Wash shrugs. "Nobody really ever dies all at once. It's the little bits and pieces over the year that get you, in the end."
"Motherfucker," Tucker says, philosophically. He pauses. "You really thought we were just gonna strip you naked and kill you?"
"Not really," Wash says. "I thought you were gonna strip me naked and leave me out here to die. Subtle distinction."
"You're a little ray of sunshine, aren't you?"
"I'm a delight," Wash says. His vision tilts a little, then snaps back into focus. He sways on his feet. "Also, I think I'm bleeding again."
Tucker stares at him, then asks, bluntly, "Do you even care that we saved you?"
Wash stares up at the sky, at a break in the cloud cover. He sighs. "Better get Doc," he says.
Tucker shakes his head and sprints back toward the others.

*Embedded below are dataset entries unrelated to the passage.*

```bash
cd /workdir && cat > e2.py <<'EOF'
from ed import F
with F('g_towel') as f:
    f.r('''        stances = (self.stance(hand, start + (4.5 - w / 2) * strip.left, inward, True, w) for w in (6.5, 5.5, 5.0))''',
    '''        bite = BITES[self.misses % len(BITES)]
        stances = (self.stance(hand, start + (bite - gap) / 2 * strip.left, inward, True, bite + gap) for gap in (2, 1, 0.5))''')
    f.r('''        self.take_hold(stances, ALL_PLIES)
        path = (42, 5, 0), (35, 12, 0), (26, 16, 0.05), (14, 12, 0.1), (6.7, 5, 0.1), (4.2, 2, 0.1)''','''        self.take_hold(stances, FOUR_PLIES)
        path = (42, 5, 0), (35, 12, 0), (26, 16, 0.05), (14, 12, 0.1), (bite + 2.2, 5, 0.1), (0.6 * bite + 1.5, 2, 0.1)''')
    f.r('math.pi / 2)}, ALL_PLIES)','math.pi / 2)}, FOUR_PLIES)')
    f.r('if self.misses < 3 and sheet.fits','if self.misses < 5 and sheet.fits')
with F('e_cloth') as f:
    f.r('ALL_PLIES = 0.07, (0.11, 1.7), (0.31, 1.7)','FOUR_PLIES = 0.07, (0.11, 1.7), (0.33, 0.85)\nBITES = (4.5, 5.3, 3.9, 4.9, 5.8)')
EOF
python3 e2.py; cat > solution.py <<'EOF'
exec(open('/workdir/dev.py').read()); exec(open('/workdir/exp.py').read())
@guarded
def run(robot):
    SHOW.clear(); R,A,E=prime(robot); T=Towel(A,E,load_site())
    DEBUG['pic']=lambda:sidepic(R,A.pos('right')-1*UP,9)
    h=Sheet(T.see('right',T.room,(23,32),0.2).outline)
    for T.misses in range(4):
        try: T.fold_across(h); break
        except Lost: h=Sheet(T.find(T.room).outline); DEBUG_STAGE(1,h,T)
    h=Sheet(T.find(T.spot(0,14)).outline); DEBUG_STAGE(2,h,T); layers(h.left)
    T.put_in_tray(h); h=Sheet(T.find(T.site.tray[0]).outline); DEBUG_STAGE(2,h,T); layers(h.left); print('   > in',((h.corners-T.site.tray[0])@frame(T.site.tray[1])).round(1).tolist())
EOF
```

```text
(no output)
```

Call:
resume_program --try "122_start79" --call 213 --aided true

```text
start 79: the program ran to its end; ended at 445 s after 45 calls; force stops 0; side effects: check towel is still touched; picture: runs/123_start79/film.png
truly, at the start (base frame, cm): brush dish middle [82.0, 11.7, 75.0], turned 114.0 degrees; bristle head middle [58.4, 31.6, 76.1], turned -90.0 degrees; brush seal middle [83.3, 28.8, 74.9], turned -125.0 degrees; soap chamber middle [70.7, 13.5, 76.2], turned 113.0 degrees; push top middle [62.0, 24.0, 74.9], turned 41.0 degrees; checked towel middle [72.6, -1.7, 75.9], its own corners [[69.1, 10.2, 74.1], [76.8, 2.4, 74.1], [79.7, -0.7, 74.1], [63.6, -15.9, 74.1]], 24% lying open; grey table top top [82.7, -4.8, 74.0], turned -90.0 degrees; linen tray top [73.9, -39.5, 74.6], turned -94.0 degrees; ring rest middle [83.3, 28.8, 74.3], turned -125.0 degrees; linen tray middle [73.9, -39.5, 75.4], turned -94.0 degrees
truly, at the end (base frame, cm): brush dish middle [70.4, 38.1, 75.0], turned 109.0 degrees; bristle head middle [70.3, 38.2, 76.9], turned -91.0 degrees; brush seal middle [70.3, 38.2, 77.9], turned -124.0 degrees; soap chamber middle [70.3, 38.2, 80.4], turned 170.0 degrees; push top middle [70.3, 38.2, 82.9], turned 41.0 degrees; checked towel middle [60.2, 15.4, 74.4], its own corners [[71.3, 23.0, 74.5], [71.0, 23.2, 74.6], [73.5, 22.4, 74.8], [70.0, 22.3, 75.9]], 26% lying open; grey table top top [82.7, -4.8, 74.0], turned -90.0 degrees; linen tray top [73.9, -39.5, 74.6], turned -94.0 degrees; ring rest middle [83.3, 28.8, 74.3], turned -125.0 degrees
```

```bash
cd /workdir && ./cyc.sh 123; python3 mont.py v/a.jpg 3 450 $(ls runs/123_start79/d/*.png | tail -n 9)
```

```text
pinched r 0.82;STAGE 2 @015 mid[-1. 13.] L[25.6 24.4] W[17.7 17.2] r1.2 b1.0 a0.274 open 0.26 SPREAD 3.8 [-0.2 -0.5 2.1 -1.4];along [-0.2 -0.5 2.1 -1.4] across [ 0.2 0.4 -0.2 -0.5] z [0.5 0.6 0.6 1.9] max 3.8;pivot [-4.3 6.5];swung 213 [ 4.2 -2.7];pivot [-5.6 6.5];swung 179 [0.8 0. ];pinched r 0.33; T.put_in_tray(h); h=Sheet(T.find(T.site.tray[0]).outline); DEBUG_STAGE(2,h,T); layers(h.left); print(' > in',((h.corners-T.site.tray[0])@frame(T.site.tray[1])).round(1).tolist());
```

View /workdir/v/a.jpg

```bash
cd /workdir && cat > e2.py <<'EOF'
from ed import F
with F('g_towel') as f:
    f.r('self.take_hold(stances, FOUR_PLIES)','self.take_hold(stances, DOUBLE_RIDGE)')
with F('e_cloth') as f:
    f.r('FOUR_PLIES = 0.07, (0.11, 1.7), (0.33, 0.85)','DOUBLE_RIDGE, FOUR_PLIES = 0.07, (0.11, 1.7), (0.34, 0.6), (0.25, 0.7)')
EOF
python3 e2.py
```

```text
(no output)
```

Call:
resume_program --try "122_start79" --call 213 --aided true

Wash sits down at the edge of the precipice, breathing air filtered through a dead man's helmet. Sun's coming out from behind the clouds, maybe. He remembers a battlefield, a long time ago, a hand stretching out to help. A hand at his back. A hand twitching into the signal of a smile.
Somewhere behind him, he hears footsteps. Doc, probably, and Caboose. Tucker. His team, apparently.
Cavalry, he thinks, always, and smiles.